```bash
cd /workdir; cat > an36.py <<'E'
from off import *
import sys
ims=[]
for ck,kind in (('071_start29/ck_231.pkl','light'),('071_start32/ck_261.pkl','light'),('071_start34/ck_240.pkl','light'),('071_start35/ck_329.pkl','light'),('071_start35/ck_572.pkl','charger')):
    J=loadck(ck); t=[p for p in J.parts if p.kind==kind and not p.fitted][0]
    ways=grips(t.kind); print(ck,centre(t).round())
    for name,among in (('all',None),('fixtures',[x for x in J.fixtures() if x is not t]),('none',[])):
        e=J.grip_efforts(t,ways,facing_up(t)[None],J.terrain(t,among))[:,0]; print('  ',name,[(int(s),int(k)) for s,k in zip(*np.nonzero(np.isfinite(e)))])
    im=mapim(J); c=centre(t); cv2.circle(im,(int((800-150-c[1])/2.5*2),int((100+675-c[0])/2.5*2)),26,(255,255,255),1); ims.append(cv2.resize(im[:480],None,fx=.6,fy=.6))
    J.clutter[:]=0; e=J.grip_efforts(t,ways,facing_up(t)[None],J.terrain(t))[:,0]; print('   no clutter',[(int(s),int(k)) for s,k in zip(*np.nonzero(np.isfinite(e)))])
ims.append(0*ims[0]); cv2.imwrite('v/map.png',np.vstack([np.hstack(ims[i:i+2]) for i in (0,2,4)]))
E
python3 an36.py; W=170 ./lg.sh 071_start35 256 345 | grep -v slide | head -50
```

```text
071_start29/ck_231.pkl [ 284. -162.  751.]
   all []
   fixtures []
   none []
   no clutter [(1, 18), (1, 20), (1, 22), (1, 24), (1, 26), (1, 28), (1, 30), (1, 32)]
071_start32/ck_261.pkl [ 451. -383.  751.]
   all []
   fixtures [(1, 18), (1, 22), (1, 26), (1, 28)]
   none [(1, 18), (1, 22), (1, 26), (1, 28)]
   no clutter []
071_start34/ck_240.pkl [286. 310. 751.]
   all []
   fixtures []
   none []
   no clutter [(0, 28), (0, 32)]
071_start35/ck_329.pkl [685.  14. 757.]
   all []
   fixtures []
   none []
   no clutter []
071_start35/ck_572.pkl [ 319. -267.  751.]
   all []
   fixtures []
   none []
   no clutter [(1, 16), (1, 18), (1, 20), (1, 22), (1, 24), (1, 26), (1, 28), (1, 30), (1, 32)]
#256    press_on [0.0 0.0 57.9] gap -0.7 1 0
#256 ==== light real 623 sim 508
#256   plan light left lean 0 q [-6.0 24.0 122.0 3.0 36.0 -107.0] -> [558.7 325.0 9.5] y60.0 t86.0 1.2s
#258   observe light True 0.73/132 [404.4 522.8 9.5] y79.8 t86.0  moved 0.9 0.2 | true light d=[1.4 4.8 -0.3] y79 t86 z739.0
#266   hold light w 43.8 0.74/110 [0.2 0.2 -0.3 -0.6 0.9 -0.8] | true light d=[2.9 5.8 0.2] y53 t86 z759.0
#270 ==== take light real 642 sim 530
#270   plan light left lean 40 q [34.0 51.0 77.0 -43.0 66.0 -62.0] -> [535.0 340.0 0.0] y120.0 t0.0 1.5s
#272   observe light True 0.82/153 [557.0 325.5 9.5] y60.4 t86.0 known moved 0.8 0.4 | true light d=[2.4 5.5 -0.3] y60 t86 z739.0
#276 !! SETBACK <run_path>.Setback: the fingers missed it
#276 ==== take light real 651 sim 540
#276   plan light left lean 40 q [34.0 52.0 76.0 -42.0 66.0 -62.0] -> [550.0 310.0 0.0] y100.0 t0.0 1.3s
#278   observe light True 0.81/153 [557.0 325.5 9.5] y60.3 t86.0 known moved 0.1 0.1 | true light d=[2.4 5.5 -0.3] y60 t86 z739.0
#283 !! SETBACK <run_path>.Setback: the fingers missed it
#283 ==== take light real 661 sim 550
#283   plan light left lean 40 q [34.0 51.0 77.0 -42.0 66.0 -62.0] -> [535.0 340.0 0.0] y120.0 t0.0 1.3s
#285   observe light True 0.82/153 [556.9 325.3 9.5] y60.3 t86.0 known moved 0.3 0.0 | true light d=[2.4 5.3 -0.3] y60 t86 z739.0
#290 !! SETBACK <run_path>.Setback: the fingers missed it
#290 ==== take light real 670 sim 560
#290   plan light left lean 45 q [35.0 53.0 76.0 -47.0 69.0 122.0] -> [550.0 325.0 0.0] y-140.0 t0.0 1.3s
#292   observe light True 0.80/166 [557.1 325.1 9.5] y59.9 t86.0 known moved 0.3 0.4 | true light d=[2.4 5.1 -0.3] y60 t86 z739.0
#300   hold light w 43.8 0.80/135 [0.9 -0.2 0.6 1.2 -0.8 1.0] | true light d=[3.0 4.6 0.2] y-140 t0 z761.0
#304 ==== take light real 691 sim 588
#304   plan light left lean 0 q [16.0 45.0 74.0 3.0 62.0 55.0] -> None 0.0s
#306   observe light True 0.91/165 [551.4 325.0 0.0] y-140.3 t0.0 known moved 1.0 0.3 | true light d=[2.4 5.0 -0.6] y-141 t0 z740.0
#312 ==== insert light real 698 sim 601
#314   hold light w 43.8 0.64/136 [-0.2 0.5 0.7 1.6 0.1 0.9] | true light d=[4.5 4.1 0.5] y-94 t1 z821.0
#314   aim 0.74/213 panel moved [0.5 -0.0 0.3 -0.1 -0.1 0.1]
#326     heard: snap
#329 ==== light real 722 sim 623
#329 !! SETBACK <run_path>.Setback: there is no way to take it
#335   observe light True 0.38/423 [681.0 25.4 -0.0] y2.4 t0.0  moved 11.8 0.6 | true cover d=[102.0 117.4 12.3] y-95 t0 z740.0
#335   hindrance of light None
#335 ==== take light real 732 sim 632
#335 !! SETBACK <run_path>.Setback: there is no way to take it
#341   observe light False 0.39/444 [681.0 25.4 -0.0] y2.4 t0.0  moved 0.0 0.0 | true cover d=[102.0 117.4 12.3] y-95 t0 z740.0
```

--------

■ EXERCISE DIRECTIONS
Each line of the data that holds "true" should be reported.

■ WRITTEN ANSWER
#258   observe light True 0.73/132 [404.4 522.8 9.5] y79.8 t86.0  moved 0.9 0.2 | true light d=[1.4 4.8 -0.3] y79 t86 z739.0
#266   hold light w 43.8 0.74/110 [0.2 0.2 -0.3 -0.6 0.9 -0.8] | true light d=[2.9 5.8 0.2] y53 t86 z759.0
#272   observe light True 0.82/153 [557.0 325.5 9.5] y60.4 t86.0 known moved 0.8 0.4 | true light d=[2.4 5.5 -0.3] y60 t86 z739.0
#278   observe light True 0.81/153 [557.0 325.5 9.5] y60.3 t86.0 known moved 0.1 0.1 | true light d=[2.4 5.5 -0.3] y60 t86 z739.0
#285   observe light True 0.82/153 [556.9 325.3 9.5] y60.3 t86.0 known moved 0.3 0.0 | true light d=[2.4 5.3 -0.3] y60 t86 z739.0
#292   observe light True 0.80/166 [557.1 325.1 9.5] y59.9 t86.0 known moved 0.3 0.4 | true light d=[2.4 5.1 -0.3] y60 t86 z739.0
#300   hold light w 43.8 0.80/135 [0.9 -0.2 0.6 1.2 -0.8 1.0] | true light d=[3.0 4.6 0.2] y-140 t0 z761.0
#306   observe light True 0.91/165 [551.4 325.0 0.0] y-140.3 t0.0 known moved 1.0 0.3 | true light d=[2.4 5.0 -0.6] y-141 t0 z740.0
#314   hold light w 43.8 0.64/136 [-0.2 0.5 0.7 1.6 0.1 0.9] | true light d=[4.5 4.1 0.5] y-94 t1 z821.0
#335   observe light True 0.38/423 [681.0 25.4 -0.0] y2.4 t0.0  moved 11.8 0.6 | true cover d=[102.0 117.4 12.3] y-95 t0 z740.0
#341   observe light False 0.39/444 [681.0 25.4 -0.0] y2.4 t0.0  moved 0.0 0.0 | true cover d=[102.0 117.4 12.3] y-95 t0 z740.0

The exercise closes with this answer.